Vous dites également qu’il ne faut pas produire plus, mais mieux répartir le travail car la réduction du temps de travail est indissociable de l’écologie sociale…
Nous pouvons produire moins. Et nous avons besoin d’améliorer et de développer l’éducation, la culture et la santé. En vérité, nous pouvons consommer moins et mieux répartir. Y compris le travail. En ce moment, le capitalisme exerce une forte réduction de la quantité de travail. Comment ? Par le chômage de masse. Nous aurions au contraire tout intérêt à répartir le travail entre tous en réduisant le chômage.

Pour vous, la COP 21 ne doit pas être seulement une réunion d’États mais également l’émergence d’un mouvement populaire…
L’enjeu crucial est de savoir si la société civile va s’organiser pour former un mouvement durable sur le climat. Il s’agit de faire passer l’idée que, derrière la question climatique et plus largement écologique, il y a la possibilité de transformer en profondeur, et pour le mieux, la société. Cette transformation ne peut pas être laissée aux gouvernements qui défendent actuellement les intérêts de l’oligarchie.

(1) Pour sauver la planète, sortez du capitalisme, 2009, Éditions du Seuil. Hervé Kempf est rédacteur en chef de du site reporterre.net le quotidien de l’écologie.

1 Commentaire
  1. Freychet Jack 8 ans Il y a

    En France en matière de santé il n’y a d’autre choix que de se soigner moins ou payer plus pour ceux qui le peuvent encore, il suffit du vécu ou de quelques clic pour s’en persuader. Les agents des industries électriques et gazières subissent eux aussi les conséquences du déremboursement progressif des soins.

    Dans le domaine de l’alimentation,pour les défavorisés, l’alternative c’est la mal bouffe , en matière de logement c’est la réduction de la superficie de l’habitat, puis le squat et la rue sans oublier les jeunes qui restent chez leurs parents jusqu’à trente ans ou plus. En Asie, en Afrique c’est encore pire.
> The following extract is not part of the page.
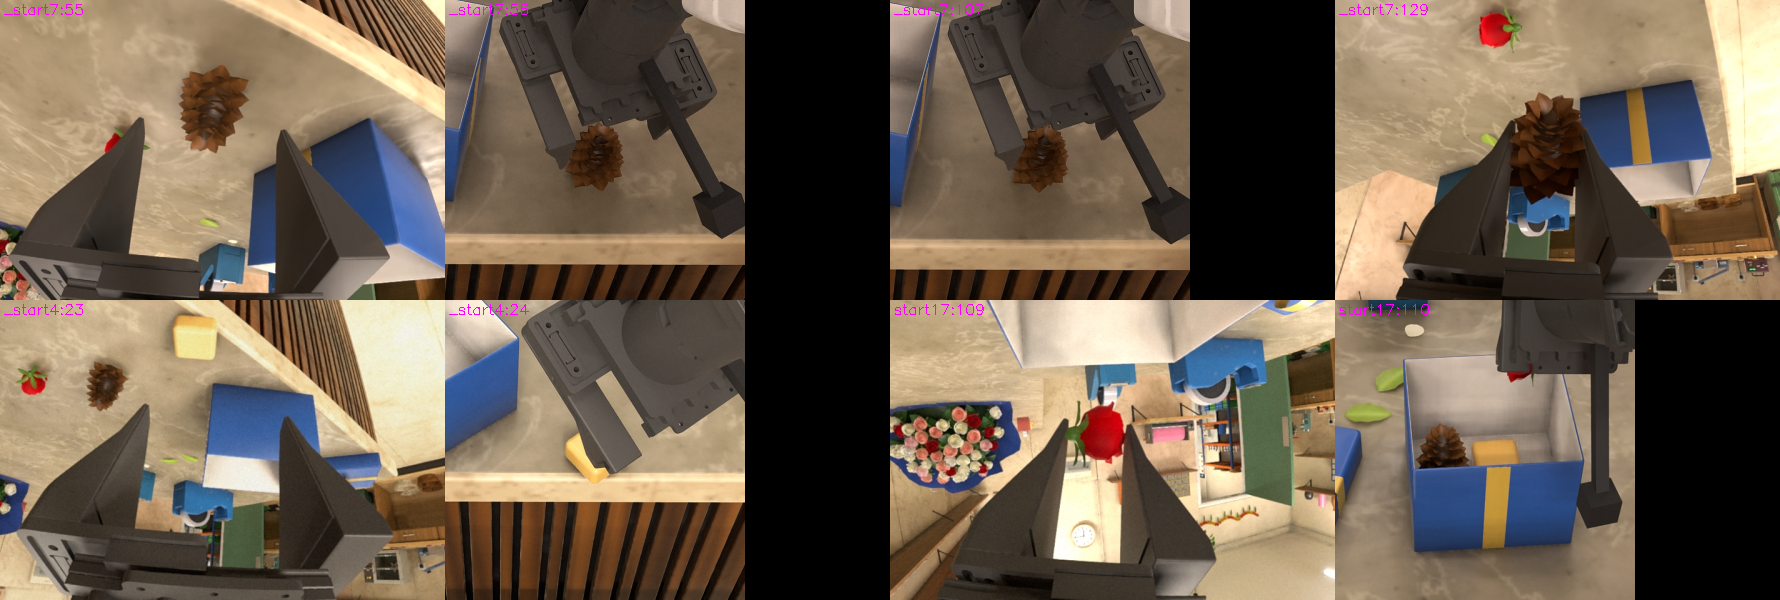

    Que les bourges, bien nourris, bien au chaud, qui peuvent se payer une protection sociale de haut niveau, qui gaspillent, incitent les autres à accepter des sacrifices supplémentaires, car c’est de cela dont il s’agit est une honte.

    La planète n’est pas en danger, toute la propagande relayée par le journal de la ccas , est une escroquerie, en particulier lorsque citant maxime Combes elle laisse écrire sur son Journal de novembre décembre « cela fait 25 ans que l’on négocie sur le climat et durant cette période les gaz à effet de serre ont augmenté de 60 % »

    Certes Ils ont augmenté, mais les climatologues sérieux rétorquent que pendant ce temps là la température mesurée, au sol par ballons sondes et par satellites a stagné et que la planète a reverdi, y compris au Sahel, du fait de l’augmentation du taux de gaz carbonique.

    Alors que que ceux qui gaspillent arrêtent de la faire, rapprochons habitat et centres de production, raccourcissons les circuits de transport et de distribution isolons les constructions pour économiser l’Energie, opposons nous aux grands marchés transatlantiques dans le cadre de la concurrence dite libre et non faussé, le reste c’est de l’enfumage et non pas de l’information objective.